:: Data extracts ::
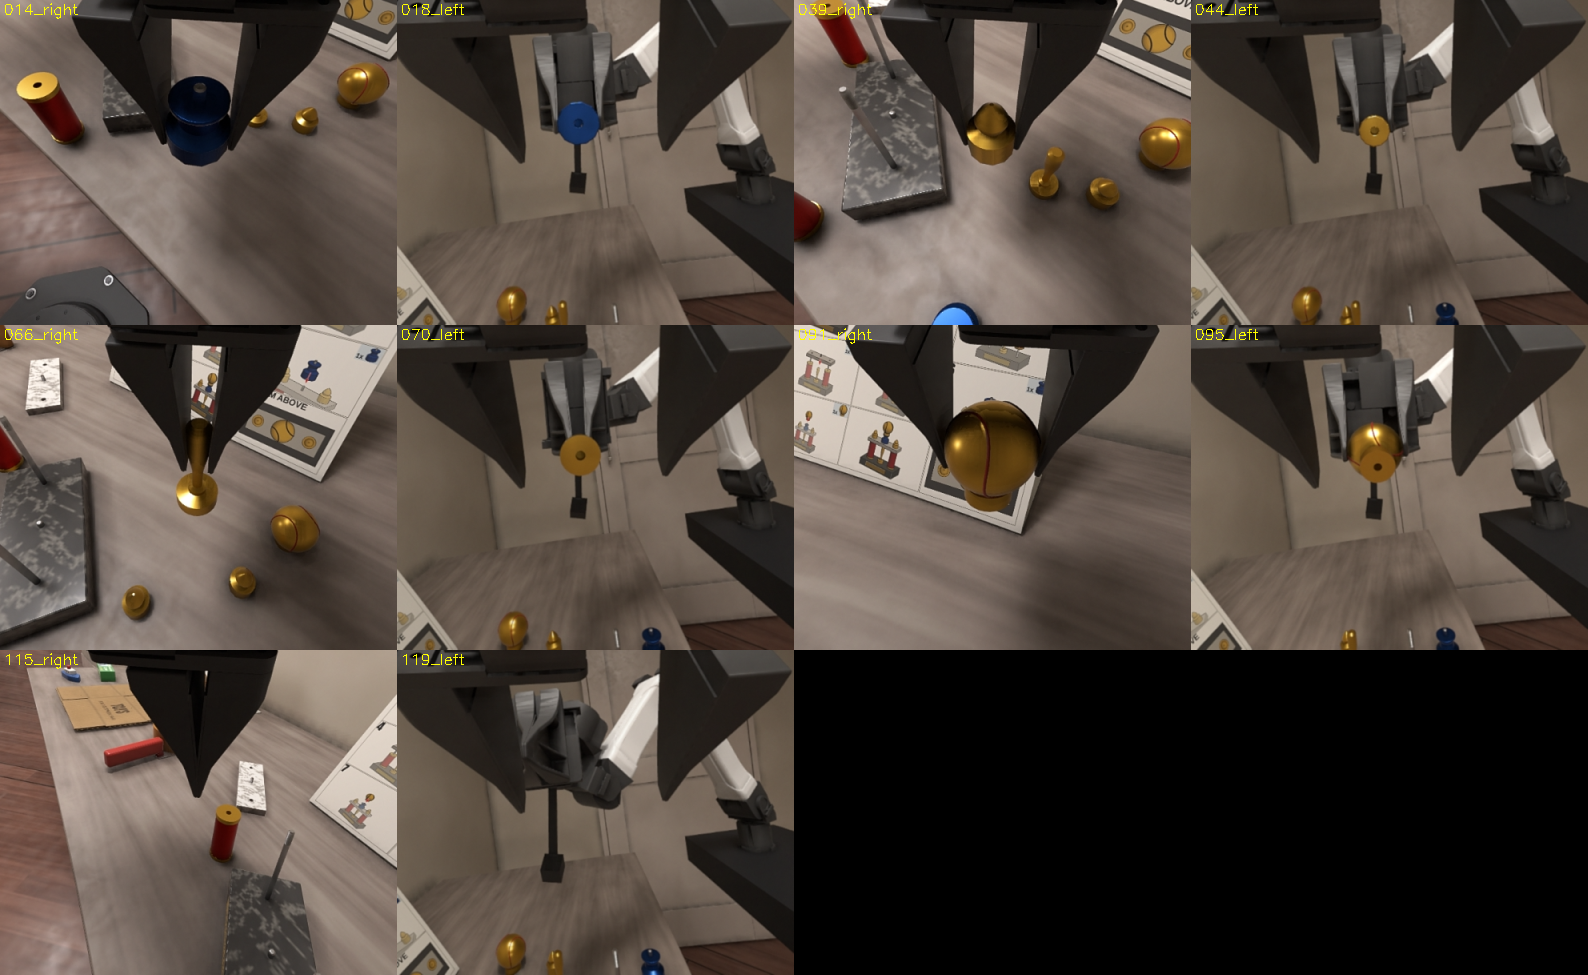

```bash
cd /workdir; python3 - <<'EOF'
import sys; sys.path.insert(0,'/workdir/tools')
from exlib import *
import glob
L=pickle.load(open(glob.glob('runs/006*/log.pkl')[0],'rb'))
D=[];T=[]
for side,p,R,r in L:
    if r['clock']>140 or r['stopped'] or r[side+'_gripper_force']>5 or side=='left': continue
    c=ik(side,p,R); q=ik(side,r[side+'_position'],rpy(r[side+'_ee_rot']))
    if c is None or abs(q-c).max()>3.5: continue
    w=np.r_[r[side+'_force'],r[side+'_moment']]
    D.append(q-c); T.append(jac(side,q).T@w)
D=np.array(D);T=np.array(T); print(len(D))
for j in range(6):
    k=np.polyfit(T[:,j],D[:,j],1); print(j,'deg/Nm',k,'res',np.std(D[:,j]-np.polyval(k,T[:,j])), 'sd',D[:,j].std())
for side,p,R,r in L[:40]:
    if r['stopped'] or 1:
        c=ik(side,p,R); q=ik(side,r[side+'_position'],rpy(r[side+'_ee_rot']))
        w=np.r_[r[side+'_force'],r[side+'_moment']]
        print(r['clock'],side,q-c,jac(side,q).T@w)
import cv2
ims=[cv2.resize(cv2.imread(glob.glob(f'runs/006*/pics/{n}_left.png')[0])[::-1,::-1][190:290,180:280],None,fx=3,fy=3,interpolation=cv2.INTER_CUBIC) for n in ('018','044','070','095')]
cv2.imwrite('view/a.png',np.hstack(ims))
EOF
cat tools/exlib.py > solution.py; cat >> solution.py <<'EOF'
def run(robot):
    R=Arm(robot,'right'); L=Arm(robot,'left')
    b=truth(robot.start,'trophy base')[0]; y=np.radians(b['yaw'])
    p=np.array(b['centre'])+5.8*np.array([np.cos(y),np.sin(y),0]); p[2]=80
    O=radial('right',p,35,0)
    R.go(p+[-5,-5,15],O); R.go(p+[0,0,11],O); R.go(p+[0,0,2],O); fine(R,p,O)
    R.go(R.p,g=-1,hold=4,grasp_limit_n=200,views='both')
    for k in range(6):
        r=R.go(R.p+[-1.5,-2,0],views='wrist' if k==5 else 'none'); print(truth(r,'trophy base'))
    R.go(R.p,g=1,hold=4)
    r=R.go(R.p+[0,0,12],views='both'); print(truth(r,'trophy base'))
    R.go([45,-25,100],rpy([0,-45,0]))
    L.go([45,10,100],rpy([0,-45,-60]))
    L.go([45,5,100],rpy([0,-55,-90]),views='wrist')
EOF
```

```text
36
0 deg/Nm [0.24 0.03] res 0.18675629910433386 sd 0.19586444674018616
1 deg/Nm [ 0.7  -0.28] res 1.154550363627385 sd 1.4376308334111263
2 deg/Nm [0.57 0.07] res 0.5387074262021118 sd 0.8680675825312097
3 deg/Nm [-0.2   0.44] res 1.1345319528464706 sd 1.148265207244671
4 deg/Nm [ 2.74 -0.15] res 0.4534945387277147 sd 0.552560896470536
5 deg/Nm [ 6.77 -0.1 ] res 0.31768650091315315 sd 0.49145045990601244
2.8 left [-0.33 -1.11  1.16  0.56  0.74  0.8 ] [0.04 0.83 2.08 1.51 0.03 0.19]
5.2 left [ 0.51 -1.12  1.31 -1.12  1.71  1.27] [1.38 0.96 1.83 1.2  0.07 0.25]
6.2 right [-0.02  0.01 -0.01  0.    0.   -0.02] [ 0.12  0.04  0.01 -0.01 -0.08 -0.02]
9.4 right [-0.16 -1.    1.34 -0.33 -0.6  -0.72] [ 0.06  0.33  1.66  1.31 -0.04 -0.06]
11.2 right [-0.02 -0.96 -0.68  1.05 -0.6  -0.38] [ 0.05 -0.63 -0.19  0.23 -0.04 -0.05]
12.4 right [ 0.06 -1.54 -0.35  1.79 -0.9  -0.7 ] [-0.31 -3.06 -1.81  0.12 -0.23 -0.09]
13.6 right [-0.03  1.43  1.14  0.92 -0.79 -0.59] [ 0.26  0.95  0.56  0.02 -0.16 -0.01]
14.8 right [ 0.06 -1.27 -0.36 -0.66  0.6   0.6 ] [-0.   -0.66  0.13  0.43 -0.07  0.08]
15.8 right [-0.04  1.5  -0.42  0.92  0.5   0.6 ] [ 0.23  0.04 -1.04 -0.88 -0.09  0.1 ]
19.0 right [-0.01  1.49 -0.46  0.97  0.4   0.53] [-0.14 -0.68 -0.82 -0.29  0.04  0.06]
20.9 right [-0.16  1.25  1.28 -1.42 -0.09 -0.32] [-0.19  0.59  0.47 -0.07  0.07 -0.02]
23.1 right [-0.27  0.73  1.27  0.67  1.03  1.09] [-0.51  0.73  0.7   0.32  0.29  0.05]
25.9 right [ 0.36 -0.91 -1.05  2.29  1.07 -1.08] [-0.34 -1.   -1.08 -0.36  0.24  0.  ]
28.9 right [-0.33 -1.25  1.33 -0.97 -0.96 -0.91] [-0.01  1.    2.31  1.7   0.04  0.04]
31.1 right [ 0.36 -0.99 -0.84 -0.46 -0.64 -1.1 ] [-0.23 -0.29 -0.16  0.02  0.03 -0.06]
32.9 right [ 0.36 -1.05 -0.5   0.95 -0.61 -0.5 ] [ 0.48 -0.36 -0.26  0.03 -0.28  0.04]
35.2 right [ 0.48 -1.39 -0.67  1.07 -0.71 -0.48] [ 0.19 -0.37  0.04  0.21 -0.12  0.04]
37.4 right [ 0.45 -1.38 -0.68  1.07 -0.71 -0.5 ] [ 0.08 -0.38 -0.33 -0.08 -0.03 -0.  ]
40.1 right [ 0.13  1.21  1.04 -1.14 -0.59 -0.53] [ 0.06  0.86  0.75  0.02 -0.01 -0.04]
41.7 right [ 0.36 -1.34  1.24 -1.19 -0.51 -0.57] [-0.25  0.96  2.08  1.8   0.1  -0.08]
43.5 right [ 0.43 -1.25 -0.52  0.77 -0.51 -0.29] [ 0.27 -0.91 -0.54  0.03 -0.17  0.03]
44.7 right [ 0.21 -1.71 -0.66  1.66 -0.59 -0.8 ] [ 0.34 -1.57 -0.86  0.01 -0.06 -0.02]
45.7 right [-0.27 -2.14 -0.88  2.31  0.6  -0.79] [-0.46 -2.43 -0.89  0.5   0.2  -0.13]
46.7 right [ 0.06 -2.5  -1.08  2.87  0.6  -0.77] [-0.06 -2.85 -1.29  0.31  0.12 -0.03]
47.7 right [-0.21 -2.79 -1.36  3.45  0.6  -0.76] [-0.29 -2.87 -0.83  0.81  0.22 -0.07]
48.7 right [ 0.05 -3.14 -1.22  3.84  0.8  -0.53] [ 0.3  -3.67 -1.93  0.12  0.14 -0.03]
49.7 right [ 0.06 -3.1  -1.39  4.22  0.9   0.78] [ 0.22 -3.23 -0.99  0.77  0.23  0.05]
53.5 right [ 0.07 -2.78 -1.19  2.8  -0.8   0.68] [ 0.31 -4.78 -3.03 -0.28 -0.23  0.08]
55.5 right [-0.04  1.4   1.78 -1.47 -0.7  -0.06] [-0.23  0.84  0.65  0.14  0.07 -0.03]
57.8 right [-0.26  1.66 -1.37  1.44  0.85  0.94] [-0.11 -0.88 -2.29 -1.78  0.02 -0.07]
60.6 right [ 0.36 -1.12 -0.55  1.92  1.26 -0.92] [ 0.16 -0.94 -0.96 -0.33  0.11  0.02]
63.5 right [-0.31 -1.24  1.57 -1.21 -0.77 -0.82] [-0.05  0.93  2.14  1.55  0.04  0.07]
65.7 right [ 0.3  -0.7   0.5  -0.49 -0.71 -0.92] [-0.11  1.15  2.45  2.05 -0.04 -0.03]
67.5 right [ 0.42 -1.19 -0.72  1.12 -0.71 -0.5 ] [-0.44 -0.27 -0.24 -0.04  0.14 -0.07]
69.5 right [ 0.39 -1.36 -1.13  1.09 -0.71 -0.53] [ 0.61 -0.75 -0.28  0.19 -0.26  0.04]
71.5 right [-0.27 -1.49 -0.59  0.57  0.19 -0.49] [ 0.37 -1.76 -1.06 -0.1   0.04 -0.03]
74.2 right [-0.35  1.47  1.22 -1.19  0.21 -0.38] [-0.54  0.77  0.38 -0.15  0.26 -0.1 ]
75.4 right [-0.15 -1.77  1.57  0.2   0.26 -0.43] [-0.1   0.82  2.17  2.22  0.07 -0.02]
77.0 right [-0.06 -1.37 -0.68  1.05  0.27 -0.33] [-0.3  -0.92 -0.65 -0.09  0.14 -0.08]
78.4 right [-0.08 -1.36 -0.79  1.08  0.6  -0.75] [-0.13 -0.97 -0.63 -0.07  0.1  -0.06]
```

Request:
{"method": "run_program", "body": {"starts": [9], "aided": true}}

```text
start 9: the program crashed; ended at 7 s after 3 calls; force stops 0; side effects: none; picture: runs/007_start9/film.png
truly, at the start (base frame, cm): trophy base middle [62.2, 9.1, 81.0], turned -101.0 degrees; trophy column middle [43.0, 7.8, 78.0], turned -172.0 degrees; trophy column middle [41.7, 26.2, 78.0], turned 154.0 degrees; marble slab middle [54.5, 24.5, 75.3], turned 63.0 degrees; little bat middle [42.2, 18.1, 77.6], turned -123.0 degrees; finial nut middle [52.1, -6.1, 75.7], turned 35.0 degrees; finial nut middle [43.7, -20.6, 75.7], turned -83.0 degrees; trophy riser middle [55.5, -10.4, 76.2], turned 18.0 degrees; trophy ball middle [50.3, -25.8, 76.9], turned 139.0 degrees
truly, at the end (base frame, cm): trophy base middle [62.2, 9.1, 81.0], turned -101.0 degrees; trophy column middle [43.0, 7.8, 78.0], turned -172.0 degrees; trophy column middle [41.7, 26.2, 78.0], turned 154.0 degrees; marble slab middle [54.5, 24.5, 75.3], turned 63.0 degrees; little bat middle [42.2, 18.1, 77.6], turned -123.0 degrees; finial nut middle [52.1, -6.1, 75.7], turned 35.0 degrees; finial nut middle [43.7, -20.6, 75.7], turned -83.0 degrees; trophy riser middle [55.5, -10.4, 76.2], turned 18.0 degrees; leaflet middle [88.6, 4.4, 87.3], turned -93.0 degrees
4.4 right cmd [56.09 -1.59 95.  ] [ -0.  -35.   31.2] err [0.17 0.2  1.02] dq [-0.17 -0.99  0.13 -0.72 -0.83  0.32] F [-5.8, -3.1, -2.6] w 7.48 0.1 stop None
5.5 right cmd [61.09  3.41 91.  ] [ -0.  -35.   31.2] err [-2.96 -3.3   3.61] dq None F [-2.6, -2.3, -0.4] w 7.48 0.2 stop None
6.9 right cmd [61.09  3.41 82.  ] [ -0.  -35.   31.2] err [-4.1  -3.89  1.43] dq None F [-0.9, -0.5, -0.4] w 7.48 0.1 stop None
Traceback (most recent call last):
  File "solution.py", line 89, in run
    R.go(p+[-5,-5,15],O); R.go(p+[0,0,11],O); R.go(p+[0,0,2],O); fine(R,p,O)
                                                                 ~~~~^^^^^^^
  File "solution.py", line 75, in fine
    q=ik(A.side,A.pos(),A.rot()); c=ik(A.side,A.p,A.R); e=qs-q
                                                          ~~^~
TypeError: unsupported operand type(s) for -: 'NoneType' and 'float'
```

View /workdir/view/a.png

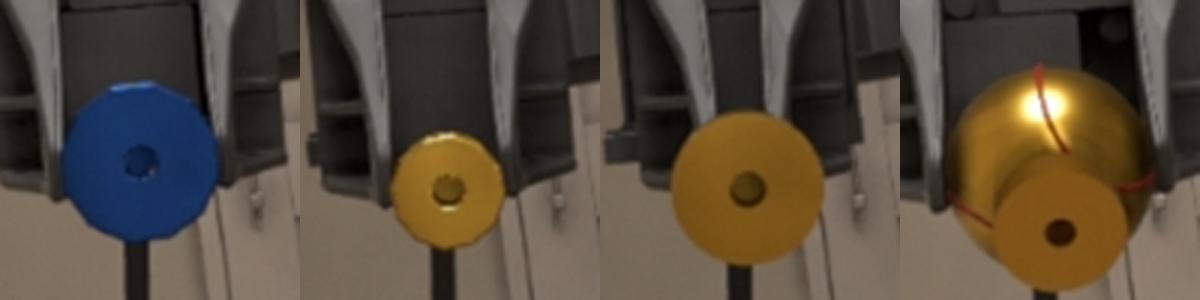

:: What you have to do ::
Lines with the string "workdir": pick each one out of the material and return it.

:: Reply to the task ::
cd /workdir; python3 - <<'EOF'
import sys; sys.path.insert(0,'/workdir/tools')
View /workdir/view/a.png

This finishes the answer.